The RAMP Protocol: A Framework for Effective Warm-Ups
The RAMP protocol, developed by Dr. Ian Jeffreys, has revolutionised warm-up practices by creating a structured approach to maximise performance while optimising the time spent warming up. The protocol is broken into three phases:
- Raise
- Activate and Mobilise
- Potentiate
Each phase serves a specific purpose and builds upon the last to fully prepare athletes for peak performance.
Phase 1: Raise
The goal of the Raise phase is to elevate physiological parameters, including:
- Body Temperature
- Heart Rate
- Respiration Rate
- Blood Flow
- Joint Viscosity
Key Tips for the Raise Phase:
Instead of traditional, outdated practices like jogging laps, this phase should focus on dynamic movements that incorporate sport-specific skills and key movement patterns. These exercises not only achieve the aims of the Raise phase but also improve overall movement quality.
- Example Movements:
- High knees
- Butt kicks
- Arm circles
- Dynamic lunges
Phase 2: Activate & Mobilise
This phase combines two objectives:
- Activate Key Muscle Groups: Preparing muscles that will be heavily involved in the upcoming session.
- Mobilise Key Joints: Ensuring joints are prepared for dynamic movement through mobility exercises rather than static stretches.
Designing the Activate & Mobilise Phase:
Warm-up exercises in this phase should be tailored to the athlete’s needs and the demands of their sport.
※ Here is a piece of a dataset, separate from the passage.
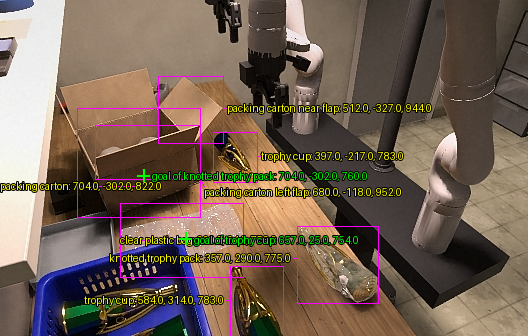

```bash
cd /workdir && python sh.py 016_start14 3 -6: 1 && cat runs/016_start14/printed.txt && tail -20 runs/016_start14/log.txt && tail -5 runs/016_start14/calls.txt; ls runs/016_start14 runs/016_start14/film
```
For example:
- Activation Exercises: Target muscles using prehab-style movements to enhance stimulation (e.g., glute bridges, banded clams).
- Dynamic Mobility Exercises: Use movements like leg swings or thoracic rotations to improve range of motion.
- Example Movements:
- Walking lunges with a twist
- World’s Greatest Stretch
- Scapular push-ups
Phase 3: Potentiate
The Potentiate phase primes athletes for the intensity of their session or competition. It is the final and most sport-specific phase of the warm-up.
Objectives of the Potentiate Phase:
- Gradually increase the intensity to match competition or training demands.
- Enhance performance through post-activation potentiation, where high-intensity exercises improve subsequent muscular performance.
Examples of Potentiate Activities:
- For sprinters:
- Plyometric exercises
- Sprint drills of increasing intensity
- For team sports like Gaelic Football:
- Ball-handling drills
- Evasion skills combined with high-intensity sprints
Benefits of the RAMP Approach
- Efficient Use of Time: By integrating skill-based exercises, warm-ups become an opportunity to develop athletic qualities instead of simply preparing for activity.
- Improved Performance: Athletes achieve optimal physiological readiness without inducing fatigue.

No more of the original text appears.